None of the previous PSA Men’s World Championship finals held in Doha had finished in less than four games, with the last two, both between Egyptians Ramy Ashour and Mohamed ElShorbagy, often considered among the greatest matches in the sport.
And while the scoreline of 3-0 (11-8, 11-3, 11-4) may suggest otherwise, it was a final between two very hungry opponents who battled tremendous pressure, physical pain, epic points and mental battles.
Eventually it was world number three Tarek Momen, who emerged as the fourth straight Egyptian world champion, with his accurate front game snatching the title away from a struggling New Zealander Paul Coll in 39 minutes in front of a very vocal crowd.
Coll, nicknamed ‘Superman’ for his physical game and acrobatic abilities in the court, had played two really long matches coming into the final, including a two-hour pre-quarters clash with Omar Mosaad and an 84-minute semifinal against Marwan ElShorbagy. Having played through 310 minutes of squash on his way to the decider, almost an hour more than Momen, seemed to have taken its toll on the fourth seed.
Momen didn’t allow the 27-year-old any warm-up, pushing him hard from the word go at the front. To make matters worse, Coll seemed to have tweaked his quad early in the second game, and it was almost one-way traffic in favour of Momen despite some incredible moments of fight from the Kiwi.
Momen himself fought through plantar fasciitis in his left heel, surviving a massive scare by home hero Abdulla al-Tamimi in the third round where the Egyptian thought he was “going to exit the tournament”, and some good old dose of pressure; all in all the “toughest week of my life”.

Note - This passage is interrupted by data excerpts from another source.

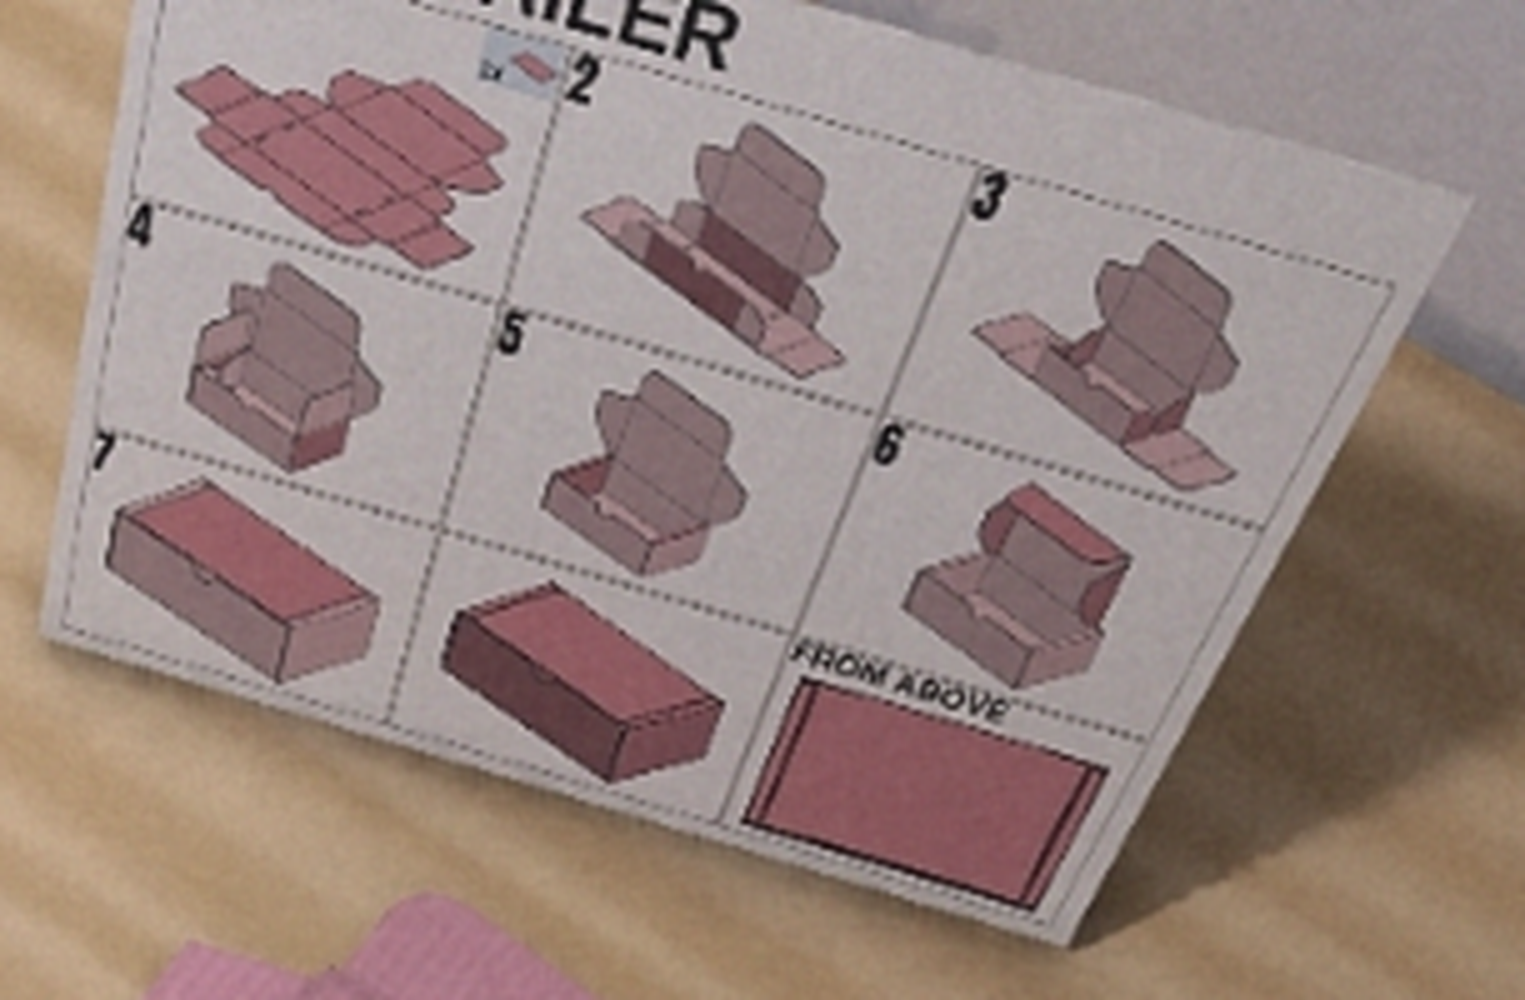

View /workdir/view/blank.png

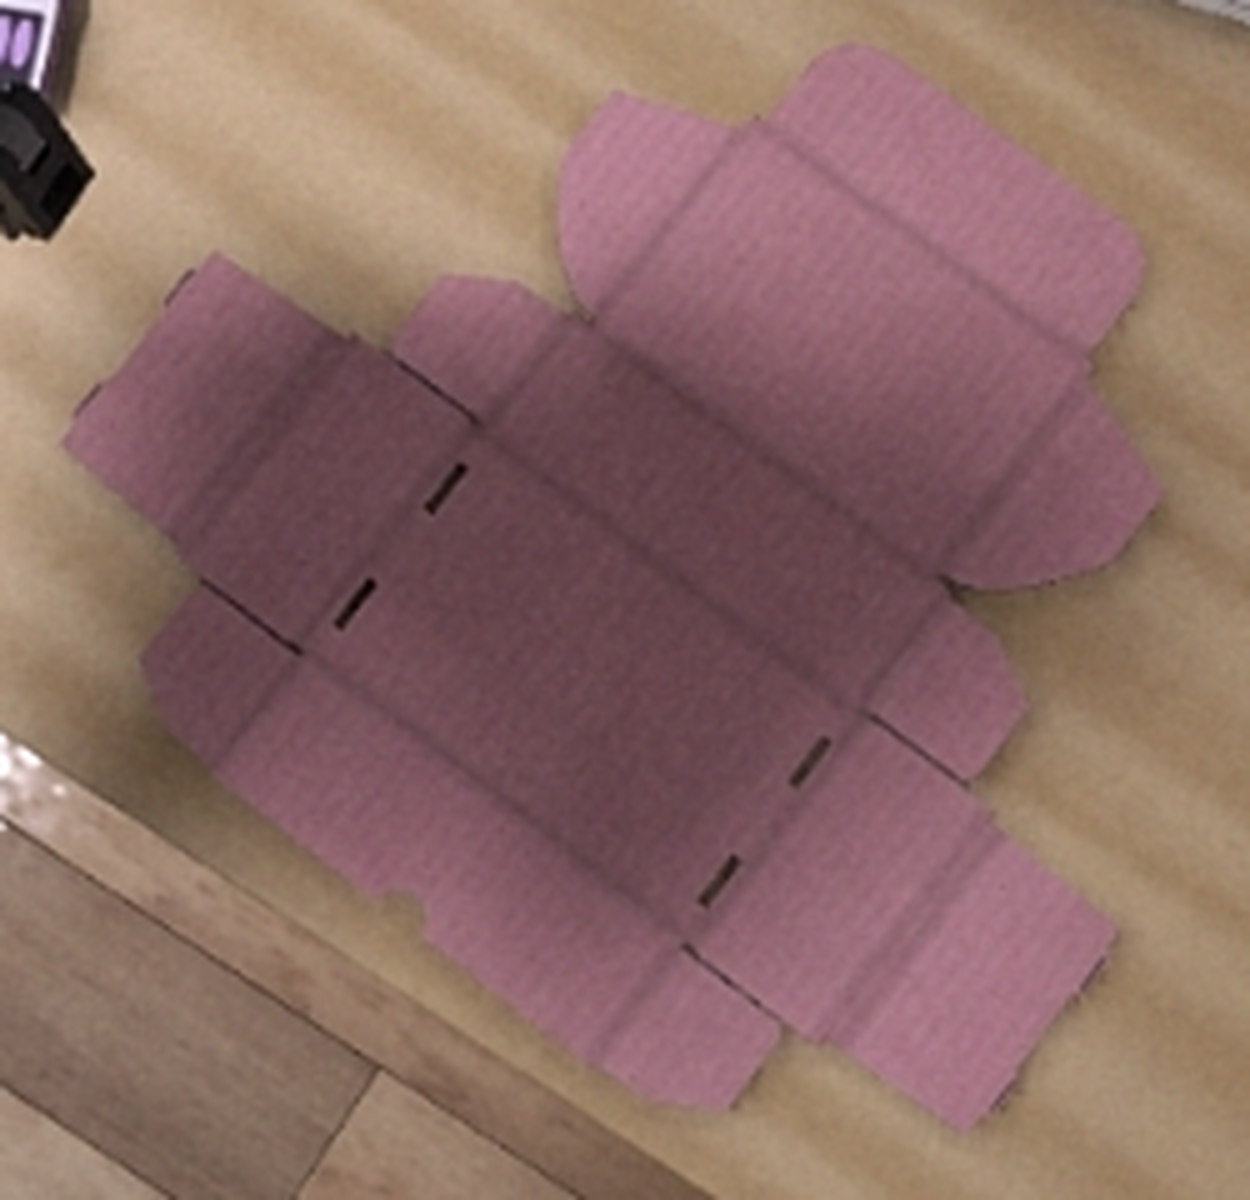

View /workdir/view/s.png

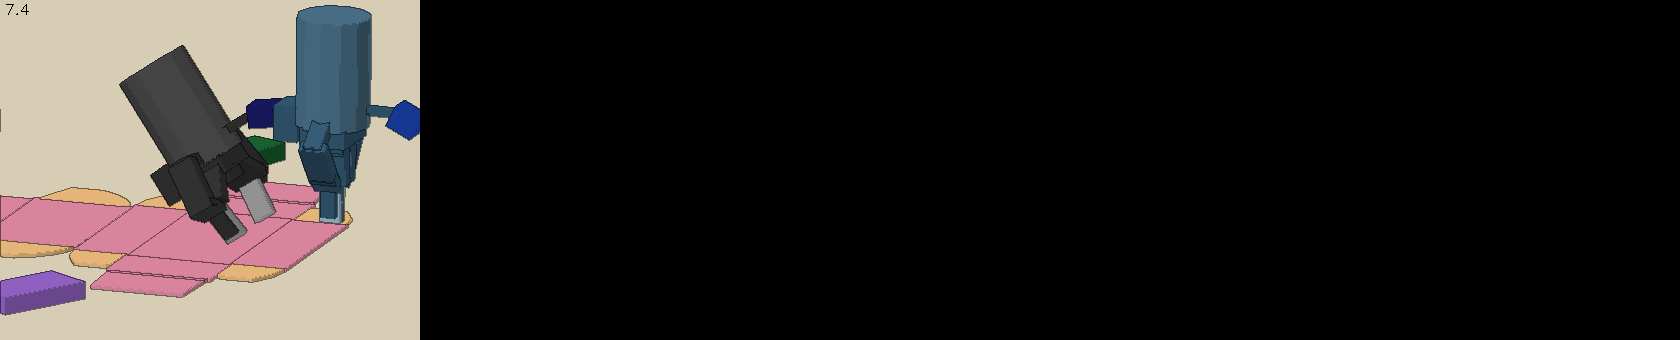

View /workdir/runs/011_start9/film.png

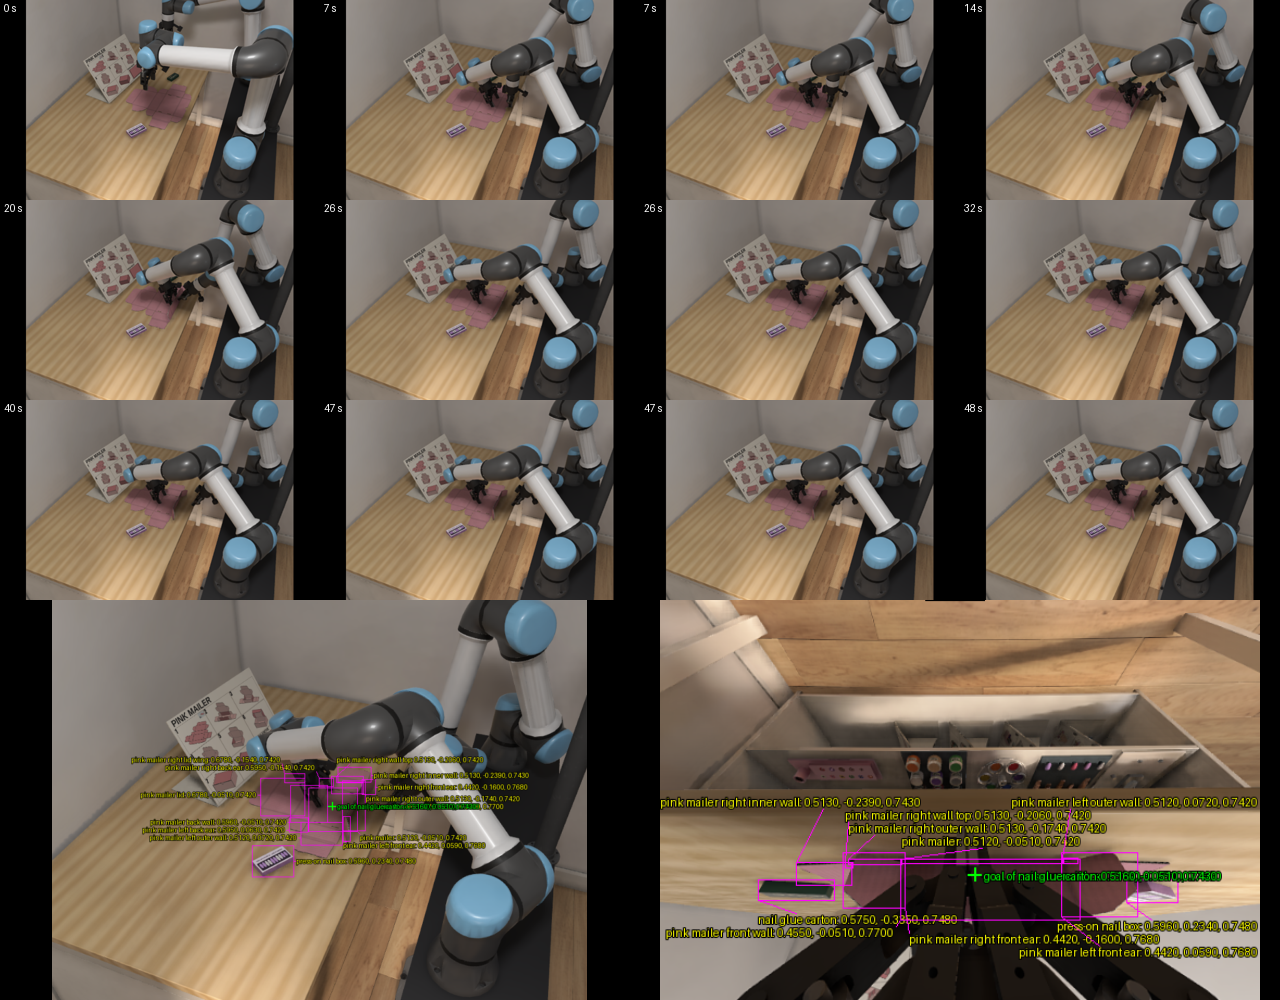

So much so that his first major victory, having never won a Platinum level tournament before, sent Momen into tears as he walked out of the court to hug wife and 2017 world champion Raneem El Weleily, sister Farah, and the rest of the team.
“I am just so relieved that today for the first time in over a week, I can breathe. I have been struggling so hard. That’s why I brought Raneem and Farah with me. I needed them,” said Momen, who along with his wife became the first married couple in squash history to lift the world title.
“I have never experienced the feeling of winning the match, and then five minutes later, I am worried. I was so tensed all the time,” he said talking about his mental struggles through the week.
Momen was forthcoming about how the absence of Ali Farag, the previous world champion, 2016 world champion Karim Abdel Gawad and the 2017 champion Mohamed ElShorbagy only added to his worries.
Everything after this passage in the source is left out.